For the most part, this is pretty good. There are some thoughtful things here, and the story was well-told. But Piercy has to stop writing these staggeringly naive characters into her science fiction. They bug the hell out of me. In Woman on the Edge of Time, I excused it because Connie wasn't a science fiction reader, and had been plunged into an entirely new society. So if she had weird and dumb assumptions, you could kind of understand.

Shira has no such excuse. She grew up in this world, went through the corporate hierarchy, knows how things work. So, after the computer systems of her village were attacked by the corporation she'd just left, nearly killing her grandmother, after knowing that the corporation would be very interested in this cyborg technology that Yod contains, knowing everything about this, to then respond to a corporate request for a meeting with her with "Maybe they have no ulterior motive! Maybe it's utterly unconnected to everything THAT JUST HAPPENED 24 HOURS AGO! Maybe they're just going to give me my son back, and presumably milk and cookies!" is mind-numblingly stupid.

I hate it when characters are written as theoretically smart, but then do incredibly dumb things just to advance the plot. It's lazy plotting, and infuriating.

This is frustrating, because there was little else I didn't like about the book. I just hated it when the author decided to rely on character idiocy instead of clever plotting or writing. Shira could have been a bit naive. That would be fine. But no one is that naive. Certainly no one who has been through what she's been through.

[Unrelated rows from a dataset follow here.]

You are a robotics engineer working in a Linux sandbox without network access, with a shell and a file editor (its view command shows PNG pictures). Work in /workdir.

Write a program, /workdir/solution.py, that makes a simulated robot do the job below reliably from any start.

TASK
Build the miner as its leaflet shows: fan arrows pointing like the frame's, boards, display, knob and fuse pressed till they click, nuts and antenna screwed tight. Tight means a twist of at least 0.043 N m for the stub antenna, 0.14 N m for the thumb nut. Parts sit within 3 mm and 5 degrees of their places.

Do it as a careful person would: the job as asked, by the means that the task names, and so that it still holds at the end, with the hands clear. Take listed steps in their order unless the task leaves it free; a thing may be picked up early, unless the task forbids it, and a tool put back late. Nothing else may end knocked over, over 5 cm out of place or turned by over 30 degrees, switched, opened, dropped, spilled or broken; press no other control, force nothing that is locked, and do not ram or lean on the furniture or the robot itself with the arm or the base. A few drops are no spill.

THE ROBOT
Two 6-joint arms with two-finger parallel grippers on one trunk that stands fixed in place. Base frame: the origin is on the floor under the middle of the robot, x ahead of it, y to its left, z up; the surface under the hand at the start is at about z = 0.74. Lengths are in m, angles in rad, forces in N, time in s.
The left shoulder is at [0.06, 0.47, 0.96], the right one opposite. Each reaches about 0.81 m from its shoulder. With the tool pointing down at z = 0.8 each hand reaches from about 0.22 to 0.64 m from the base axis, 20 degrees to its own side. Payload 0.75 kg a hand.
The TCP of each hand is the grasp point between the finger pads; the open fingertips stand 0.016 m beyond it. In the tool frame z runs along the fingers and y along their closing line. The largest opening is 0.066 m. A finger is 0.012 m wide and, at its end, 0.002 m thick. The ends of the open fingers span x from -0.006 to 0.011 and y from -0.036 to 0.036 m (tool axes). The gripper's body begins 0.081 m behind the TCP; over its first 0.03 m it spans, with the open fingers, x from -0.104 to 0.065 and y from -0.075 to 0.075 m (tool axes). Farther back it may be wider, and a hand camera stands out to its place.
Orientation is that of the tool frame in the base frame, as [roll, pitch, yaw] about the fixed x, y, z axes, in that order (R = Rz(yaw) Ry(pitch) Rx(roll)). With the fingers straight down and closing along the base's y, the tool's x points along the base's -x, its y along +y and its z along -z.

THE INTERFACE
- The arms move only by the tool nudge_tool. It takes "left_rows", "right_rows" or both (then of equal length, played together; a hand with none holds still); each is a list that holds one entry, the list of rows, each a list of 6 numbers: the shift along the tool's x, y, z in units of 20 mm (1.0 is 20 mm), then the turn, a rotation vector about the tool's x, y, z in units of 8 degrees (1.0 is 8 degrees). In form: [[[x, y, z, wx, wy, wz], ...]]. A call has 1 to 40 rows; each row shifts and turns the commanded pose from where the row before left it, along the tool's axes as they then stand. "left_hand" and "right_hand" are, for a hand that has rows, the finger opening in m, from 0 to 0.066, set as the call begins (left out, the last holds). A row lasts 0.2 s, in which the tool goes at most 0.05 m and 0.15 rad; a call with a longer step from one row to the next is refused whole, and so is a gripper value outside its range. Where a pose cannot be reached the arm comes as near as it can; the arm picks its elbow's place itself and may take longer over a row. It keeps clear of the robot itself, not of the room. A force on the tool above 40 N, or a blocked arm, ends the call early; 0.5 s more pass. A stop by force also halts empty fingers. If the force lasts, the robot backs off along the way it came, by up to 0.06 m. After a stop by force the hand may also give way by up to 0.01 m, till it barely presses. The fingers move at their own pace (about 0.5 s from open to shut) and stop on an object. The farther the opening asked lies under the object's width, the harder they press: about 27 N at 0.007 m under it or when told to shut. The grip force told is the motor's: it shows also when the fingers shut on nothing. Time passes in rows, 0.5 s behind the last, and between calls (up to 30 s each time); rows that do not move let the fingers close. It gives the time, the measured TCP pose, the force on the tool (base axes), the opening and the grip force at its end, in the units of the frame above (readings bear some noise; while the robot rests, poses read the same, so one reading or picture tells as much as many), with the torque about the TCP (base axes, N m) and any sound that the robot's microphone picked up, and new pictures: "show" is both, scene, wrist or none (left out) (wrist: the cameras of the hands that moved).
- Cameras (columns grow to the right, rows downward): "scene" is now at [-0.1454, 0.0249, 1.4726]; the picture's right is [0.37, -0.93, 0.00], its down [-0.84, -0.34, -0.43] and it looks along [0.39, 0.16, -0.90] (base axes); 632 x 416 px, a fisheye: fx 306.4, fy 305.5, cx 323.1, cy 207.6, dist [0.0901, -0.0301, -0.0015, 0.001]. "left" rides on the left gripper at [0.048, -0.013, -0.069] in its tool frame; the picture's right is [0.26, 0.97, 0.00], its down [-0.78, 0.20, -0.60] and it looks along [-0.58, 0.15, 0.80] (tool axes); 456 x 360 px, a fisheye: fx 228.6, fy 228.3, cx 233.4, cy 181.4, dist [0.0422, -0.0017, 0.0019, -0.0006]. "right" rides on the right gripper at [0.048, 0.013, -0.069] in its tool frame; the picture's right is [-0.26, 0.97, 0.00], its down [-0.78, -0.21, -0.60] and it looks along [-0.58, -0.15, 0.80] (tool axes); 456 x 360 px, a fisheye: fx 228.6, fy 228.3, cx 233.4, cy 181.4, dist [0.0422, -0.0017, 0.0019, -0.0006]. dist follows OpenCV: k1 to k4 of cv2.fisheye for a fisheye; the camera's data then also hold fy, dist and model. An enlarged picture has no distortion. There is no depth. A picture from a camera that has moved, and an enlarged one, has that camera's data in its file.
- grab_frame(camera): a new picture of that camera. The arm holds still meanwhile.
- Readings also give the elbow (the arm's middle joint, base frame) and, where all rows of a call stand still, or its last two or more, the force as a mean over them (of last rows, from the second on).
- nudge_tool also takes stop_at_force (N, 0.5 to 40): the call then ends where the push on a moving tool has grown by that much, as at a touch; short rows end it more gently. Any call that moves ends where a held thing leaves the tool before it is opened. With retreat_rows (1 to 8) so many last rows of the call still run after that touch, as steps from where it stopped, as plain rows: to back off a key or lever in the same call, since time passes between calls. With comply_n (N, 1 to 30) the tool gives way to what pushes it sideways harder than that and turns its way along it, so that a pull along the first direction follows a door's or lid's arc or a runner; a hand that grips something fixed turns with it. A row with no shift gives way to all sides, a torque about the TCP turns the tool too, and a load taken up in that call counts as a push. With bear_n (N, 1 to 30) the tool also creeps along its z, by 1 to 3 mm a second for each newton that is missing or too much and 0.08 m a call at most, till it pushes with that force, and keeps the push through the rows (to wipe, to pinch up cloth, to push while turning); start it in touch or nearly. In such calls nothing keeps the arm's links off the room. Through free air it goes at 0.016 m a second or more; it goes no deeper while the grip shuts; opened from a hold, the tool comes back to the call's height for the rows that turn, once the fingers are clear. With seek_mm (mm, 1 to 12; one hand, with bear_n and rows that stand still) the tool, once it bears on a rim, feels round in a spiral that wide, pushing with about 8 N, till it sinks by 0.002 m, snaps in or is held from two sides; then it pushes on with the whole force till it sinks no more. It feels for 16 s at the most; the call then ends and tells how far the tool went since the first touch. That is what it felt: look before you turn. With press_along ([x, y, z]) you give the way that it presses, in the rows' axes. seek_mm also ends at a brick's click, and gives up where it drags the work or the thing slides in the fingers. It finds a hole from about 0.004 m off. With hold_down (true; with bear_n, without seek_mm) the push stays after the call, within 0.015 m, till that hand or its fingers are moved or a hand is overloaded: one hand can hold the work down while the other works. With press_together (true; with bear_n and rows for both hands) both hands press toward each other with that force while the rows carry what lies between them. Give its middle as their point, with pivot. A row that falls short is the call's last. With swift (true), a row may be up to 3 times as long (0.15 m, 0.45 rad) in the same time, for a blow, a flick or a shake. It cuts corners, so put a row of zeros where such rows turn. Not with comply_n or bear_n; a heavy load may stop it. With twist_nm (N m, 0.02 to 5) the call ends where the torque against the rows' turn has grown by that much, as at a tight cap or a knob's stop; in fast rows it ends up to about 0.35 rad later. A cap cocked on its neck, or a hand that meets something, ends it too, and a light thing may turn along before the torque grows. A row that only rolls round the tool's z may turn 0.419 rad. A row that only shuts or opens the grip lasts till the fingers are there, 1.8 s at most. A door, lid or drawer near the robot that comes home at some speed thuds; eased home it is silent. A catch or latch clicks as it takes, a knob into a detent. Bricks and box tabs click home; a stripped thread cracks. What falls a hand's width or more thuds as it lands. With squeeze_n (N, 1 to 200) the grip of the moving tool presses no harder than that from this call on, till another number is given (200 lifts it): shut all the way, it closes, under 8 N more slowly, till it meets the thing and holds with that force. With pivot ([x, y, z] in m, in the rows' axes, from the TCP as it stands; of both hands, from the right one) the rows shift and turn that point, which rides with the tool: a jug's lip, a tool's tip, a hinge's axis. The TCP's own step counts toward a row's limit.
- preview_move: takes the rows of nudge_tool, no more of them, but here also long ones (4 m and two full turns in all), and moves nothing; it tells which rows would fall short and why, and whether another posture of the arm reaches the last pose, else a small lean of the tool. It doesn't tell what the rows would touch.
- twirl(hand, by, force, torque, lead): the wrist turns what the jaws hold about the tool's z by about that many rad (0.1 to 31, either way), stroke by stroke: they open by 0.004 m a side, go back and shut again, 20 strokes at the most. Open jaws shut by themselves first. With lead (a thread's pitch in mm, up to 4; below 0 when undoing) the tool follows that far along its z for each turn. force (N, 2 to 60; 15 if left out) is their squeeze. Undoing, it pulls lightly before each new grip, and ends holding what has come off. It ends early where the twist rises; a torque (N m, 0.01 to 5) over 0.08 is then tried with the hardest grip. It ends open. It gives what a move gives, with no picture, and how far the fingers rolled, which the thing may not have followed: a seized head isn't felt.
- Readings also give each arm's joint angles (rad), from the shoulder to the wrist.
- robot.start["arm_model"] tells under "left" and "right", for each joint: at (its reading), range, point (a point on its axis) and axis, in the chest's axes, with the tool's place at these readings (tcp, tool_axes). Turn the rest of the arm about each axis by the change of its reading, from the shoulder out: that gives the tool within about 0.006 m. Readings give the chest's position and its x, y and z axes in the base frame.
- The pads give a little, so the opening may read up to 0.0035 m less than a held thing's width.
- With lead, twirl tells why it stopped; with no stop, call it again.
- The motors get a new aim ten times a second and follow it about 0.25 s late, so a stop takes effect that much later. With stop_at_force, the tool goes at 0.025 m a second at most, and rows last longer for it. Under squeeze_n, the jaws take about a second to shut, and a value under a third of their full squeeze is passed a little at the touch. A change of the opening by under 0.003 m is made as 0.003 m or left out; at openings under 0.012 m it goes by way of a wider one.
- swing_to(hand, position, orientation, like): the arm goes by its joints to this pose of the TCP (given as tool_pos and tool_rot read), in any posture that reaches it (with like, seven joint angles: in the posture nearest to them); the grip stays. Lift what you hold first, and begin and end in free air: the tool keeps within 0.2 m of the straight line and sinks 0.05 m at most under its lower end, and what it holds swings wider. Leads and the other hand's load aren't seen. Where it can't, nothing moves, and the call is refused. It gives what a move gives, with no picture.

I'm also a little ambivalent about the ending. It becomes apparent through the book that much of this is about parenting and wanting to control your children, what they do, who they become. Yod suffers most from this, because Ari, his creator, literally thinks he owns Yod, his time, the products of his labour, not to mention what he thinks. And that he should have the power to destroy Yod if he deems necessary, something he actually laments not being able to do to the son he begot in the usual ways. Makva is a better parent to her granddaughter, as she doesn't try to control Shira or who she is.

Huge Spoilers Dead Ahead

So at the end, Shira's choice doesn't sit well. She decides not to create another cyborg because she will want to control him into becoming her perfect lover and husband. She can't envision making a cyborg in circumstances in which she wouldn't try to control him the same way Ari did Yod. Which, if you extend it to the parenting metaphor that the book is heavy with, is sort of a cynical thing to say about having children, and isn't borne out in how actual children are raised. If you have accepted that a cyborg like Yod has consciousness, why not create and let him find his own path? What is it about machinery that makes that inconceivable? That part of it is insufficiently explored, and so, her final conclusion seems as short-sighted as everything else she does in the book.

So, in summation, there were things I really liked about this book, although one of the main characters annoyed the hell out of me when she suddenly decided not to know anything about anything. Repeatedly. But it's not cyberpunk.